Dr Dal Pan: Sentinel is one of our bigger drug safety initiatives and was begun in 2007 following the passage of the FDAAA, which required us to put together a system with data on 25 million lives by 2010 and 100 million lives by 2012. We met and exceeded those goals. During the initial work between 2009 and 2014, we launched the mini-Sentinel pilot through a contract with the Harvard Pilgrim Health Care Research Institute in Boston. They then subcontracted with multiple other data partners. These organizations are mainly large health insurers that have significant amounts of electronic healthcare data on defined populations. These data include medical diagnoses and information on dispensed prescriptions, including when a medication was started, and things that might have happened with that patient afterward.

This effort required that the partners develop a common data model for all necessary information so that it is all essentially written in the same language. When a drug safety question arises, we determine whether Sentinel might be an appropriate tool to answer the question. We then form a team with the operating center in Boston, discuss the question, and specify exactly what the query will look like. This way, we have a common understanding of the question and we know what data are needed to provide an answer. The operating center writes a statistical, analytical program using the language of this common data model to share with these data partners. The data partners run the data behind their own firewalls. It's an important part of the system that each data partner retain control of its data and that individual patient-level data do not go outside of the data partner's firewall.

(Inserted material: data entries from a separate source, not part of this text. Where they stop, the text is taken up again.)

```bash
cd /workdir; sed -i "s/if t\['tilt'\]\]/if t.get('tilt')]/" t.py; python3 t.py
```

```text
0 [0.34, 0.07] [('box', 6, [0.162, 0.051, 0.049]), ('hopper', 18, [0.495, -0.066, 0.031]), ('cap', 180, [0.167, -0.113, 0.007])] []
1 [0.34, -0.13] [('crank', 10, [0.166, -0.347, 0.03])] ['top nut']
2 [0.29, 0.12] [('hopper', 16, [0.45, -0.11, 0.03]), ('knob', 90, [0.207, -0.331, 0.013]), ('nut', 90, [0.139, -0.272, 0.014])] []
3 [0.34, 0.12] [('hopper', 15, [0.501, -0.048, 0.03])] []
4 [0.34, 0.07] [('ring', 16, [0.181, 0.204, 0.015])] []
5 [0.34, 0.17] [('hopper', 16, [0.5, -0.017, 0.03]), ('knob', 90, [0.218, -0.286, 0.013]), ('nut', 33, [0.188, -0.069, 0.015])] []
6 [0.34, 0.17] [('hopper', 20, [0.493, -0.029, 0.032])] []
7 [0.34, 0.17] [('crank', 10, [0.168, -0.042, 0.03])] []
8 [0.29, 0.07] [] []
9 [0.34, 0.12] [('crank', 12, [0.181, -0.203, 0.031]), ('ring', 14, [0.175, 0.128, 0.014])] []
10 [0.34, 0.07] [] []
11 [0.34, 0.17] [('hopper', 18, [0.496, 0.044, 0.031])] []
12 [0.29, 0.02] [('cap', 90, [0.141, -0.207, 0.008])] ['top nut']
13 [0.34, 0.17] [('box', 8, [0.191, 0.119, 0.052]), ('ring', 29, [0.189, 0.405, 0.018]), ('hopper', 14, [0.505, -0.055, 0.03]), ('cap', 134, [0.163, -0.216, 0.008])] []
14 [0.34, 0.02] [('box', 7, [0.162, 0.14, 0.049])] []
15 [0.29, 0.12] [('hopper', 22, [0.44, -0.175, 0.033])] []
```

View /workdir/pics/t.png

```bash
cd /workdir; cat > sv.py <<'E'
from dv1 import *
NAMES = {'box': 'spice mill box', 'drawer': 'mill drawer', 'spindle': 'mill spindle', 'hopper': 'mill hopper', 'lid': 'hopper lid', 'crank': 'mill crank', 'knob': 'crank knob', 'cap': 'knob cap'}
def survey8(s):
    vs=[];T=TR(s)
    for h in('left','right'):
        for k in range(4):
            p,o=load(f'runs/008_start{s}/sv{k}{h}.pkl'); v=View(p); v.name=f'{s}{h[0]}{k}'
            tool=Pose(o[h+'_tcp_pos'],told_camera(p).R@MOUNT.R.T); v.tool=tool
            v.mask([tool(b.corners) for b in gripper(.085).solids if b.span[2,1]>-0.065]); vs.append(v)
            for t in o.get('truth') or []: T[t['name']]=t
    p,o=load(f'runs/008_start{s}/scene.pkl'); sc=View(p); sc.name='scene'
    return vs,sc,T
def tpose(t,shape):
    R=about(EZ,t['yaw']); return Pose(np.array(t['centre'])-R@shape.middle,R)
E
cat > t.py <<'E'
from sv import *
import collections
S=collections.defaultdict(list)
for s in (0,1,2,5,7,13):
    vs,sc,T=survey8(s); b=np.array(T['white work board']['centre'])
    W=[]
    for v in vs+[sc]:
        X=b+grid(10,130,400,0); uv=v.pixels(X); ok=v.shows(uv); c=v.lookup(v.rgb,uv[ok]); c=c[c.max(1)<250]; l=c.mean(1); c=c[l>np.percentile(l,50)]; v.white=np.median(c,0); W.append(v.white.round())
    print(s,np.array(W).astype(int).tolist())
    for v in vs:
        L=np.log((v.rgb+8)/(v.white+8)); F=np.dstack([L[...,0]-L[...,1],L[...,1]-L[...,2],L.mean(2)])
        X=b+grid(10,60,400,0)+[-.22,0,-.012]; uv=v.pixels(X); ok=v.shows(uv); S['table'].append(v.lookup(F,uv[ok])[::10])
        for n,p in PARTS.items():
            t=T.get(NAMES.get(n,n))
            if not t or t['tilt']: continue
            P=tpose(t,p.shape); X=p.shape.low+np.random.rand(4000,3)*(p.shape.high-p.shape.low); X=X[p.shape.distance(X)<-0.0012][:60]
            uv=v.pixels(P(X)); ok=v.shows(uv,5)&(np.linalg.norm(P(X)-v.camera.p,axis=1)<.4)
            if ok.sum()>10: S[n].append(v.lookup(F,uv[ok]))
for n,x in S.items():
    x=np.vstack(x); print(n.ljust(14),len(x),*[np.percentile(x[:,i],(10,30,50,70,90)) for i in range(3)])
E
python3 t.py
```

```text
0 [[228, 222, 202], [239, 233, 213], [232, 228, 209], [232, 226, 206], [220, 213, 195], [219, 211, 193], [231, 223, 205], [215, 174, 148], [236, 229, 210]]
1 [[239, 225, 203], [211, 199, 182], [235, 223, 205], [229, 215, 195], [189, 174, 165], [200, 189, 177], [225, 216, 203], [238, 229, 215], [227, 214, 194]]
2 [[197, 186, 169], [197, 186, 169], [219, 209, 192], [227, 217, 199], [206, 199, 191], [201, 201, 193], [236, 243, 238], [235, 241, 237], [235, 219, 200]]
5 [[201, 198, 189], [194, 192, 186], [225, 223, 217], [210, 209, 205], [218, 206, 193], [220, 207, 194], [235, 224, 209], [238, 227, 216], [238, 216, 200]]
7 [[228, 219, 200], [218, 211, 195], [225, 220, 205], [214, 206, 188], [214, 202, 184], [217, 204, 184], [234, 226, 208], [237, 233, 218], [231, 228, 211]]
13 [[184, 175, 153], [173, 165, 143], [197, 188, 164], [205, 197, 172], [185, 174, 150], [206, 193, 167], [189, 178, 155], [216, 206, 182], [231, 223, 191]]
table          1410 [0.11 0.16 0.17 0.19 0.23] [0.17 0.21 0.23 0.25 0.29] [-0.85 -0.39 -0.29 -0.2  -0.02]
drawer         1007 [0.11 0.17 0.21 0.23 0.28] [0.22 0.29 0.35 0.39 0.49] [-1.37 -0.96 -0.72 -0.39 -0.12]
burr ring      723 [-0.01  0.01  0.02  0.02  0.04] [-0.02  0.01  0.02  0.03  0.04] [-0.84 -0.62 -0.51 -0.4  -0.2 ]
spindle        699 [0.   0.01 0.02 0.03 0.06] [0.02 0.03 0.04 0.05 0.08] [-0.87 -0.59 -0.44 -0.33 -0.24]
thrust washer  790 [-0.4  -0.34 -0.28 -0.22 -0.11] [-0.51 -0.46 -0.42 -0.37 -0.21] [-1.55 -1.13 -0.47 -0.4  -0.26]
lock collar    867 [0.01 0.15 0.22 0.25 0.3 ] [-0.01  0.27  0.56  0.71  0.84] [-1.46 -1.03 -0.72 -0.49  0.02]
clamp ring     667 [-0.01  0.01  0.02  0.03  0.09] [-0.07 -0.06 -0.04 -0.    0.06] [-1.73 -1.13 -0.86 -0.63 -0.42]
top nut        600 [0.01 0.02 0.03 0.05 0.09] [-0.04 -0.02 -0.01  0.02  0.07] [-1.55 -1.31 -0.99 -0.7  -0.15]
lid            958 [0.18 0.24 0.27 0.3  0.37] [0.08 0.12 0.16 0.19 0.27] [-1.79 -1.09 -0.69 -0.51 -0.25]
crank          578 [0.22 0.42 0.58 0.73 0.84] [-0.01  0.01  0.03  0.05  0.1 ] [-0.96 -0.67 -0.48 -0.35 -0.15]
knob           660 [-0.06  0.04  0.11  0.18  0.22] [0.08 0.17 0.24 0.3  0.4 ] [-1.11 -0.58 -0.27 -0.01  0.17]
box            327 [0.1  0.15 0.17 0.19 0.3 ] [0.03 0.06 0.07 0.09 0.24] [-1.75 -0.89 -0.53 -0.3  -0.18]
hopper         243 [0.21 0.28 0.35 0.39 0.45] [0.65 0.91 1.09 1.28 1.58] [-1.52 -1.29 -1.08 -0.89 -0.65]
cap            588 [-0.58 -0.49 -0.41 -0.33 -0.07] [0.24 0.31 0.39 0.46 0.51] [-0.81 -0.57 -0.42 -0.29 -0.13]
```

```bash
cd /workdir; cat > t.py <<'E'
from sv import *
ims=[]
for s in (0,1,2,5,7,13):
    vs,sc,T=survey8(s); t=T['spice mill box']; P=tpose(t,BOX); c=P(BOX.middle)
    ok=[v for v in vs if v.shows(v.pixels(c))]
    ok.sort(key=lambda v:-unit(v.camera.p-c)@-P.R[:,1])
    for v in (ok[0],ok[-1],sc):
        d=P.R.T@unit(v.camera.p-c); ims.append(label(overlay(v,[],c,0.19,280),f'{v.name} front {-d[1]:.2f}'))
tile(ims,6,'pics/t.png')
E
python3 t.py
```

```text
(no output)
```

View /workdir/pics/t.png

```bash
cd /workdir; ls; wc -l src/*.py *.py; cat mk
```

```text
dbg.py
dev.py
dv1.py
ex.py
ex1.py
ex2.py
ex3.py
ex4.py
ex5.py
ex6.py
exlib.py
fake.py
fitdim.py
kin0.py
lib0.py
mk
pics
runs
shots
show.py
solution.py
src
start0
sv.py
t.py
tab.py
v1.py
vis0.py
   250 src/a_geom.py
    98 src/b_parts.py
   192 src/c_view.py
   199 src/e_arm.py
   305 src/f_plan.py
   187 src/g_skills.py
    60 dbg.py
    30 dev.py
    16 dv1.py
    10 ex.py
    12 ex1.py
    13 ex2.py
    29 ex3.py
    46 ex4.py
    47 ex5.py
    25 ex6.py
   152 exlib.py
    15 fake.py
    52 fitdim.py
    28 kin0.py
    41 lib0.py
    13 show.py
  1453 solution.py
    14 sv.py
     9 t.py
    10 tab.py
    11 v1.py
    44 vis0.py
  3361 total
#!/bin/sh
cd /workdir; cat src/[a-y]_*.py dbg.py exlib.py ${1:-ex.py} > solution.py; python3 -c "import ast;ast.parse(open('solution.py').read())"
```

The data partners then generate summary statistics which are returned to the Sentinel operating center in Boston. The Sentinel operating system aggregates those data and shares them with FDA for interpretation and analysis.

The Sentinel system does have some limitations. Like all data based on prescriptions claims, it doesn't include over-the-counter (OTC) medicines because they are not included in prescription databases. It doesn't have a linkage to mortality records, although we're working on adding that capability. Because it deals with primarily a privately insured population, it has underrepresentation of people over 65. To get around that, we're working to integrate the Centers for Medicare & Medicaid Services into that so that the system will include Medicare data.

One feature of postmarket safety is having systems to detect the unexpected. MedWatch is the system that allows us to do that.

Medscape: Sentinel, then, is a passive system in that it's collecting data that already exist and doesn't require active reporting on the part of the public. It sounds like the MedWatch and Sentinel initiatives complement each other, but Sentinel does not supplant the MedWatch system—correct?

Dr Dal Pan: That's exactly right. We've always said that Sentinel is another tool in the toolbox. One feature of postmarket safety is having systems to detect the unexpected. MedWatch is the system that allows us to do that. Right now, our use of Sentinel is limited to evaluation of signals of safety. It does not generate signals. These are complementary approaches and we don't expect Sentinel—or anything else, for that matter—to supplant the MedWatch program. Slightly over half of the safety reports that we generate are the result of adverse event reports.